Но я уже лезу в карман, чтобы только избавиться от буйволячьего мяса.

– Ваше благородие, – доверчиво, тихо говорит Никита, – а вина тоже нет.

– Вина не надо, – огорченно говорю я, предпочитая отказаться от рюмки вина в свою пользу и стакана в пользу Никиты.

Хотя впоследствии оказалось, что он не пил, а просто отливал и подавал мне опять уже оплаченное раз вино. Один офицер, некто Копытов, утверждал, что Никита увез от меня за время пребывания, кроме жалованья, по крайней мере рублей двести. Может быть, но я люблю Никиту, и Никита меня любит, а Копытов и сам ненавидит своего денщика, и тот платит ему тем же.

Эту маленькую сплетню передал мне сам Никита.

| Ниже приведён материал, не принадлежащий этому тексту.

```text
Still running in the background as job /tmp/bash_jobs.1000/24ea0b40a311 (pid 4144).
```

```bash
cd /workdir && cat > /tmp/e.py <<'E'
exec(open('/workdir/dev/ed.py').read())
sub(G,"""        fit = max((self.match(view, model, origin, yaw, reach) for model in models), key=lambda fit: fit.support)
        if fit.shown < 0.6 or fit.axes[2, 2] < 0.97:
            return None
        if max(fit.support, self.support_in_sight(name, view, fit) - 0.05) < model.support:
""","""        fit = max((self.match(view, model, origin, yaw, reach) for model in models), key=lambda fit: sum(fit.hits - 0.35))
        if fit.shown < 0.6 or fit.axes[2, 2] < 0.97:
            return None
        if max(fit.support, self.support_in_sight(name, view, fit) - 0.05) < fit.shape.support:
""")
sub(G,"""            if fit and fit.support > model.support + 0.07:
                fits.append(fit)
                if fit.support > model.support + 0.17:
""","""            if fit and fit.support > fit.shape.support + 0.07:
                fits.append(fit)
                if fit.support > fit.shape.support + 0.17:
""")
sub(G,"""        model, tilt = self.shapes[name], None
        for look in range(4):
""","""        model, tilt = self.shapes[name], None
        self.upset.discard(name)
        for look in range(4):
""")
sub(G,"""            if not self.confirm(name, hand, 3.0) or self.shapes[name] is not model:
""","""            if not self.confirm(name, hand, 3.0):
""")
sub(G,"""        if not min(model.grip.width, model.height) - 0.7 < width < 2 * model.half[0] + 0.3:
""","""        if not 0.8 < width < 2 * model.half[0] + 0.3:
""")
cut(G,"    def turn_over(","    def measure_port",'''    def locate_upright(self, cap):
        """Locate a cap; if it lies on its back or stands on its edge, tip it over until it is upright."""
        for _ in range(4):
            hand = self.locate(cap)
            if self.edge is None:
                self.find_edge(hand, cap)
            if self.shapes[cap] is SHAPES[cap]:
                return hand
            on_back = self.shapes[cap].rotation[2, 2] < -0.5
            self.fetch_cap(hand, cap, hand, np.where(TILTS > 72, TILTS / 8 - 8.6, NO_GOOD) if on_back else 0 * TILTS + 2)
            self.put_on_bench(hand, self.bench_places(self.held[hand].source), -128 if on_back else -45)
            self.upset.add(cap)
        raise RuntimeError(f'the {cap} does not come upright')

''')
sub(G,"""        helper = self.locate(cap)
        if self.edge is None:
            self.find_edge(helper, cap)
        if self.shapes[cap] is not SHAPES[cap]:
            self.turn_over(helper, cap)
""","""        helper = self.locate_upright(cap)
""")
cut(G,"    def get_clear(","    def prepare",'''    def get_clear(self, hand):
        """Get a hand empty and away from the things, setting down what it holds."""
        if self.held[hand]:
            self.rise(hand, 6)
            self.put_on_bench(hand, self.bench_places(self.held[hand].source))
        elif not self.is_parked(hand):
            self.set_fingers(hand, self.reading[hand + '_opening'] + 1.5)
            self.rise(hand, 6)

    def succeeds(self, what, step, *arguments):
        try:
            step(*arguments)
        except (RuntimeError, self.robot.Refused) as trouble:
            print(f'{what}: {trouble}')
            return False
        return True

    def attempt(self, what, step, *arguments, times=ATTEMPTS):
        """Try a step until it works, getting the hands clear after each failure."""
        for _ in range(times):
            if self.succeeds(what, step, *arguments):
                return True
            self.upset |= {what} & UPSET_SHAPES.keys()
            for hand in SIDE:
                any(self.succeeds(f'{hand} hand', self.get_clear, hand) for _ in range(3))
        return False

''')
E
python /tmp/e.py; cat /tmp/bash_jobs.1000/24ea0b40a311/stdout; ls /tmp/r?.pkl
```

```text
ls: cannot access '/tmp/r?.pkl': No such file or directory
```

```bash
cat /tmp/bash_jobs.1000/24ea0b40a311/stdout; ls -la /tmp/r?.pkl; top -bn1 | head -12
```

– Ваше благородие, а что вы в город не поехали? – заканчивает Никита нашу беседу, получив деньги.

– Ничего я там не забыл, – отвечаю я голосом, не допускающим дальнейших разговоров.

– Як монах сидите… От теперь и вина уж не будете пить, – гости приедут, чем поштувать станете? Чи той водой? – Никита показывает на море. – А какая краля вдруг приедет? Я ж на свои, и то купил…

Никита надоел.

– Ну вот, Никита, плачу в последний раз: бутылку на неделю – и конец.

– Да хоть две пусть стоит, як пить не станете.

И я даю Никите еще денег.

Но что это? Мы оба с Никитой оглядываемся и видим на пригорке… Клотильду, Бортова и Альмова, инженера путей сообщения.

Альмов – милый господин, но шут гороховый. Он не может пройти мимо какой-нибудь блестящей поверхности, чтобы не посмотреть в нее свой язык. Начинает всегда фразой:

– Послушайте, знаете, что я вам скажу…

Но возьмет нож или в крайнем случае возьмет зеркальце, посмотрит свой язык, рассмеется добродушно, ласково и глупо, – и никогда так и не скажет ничего.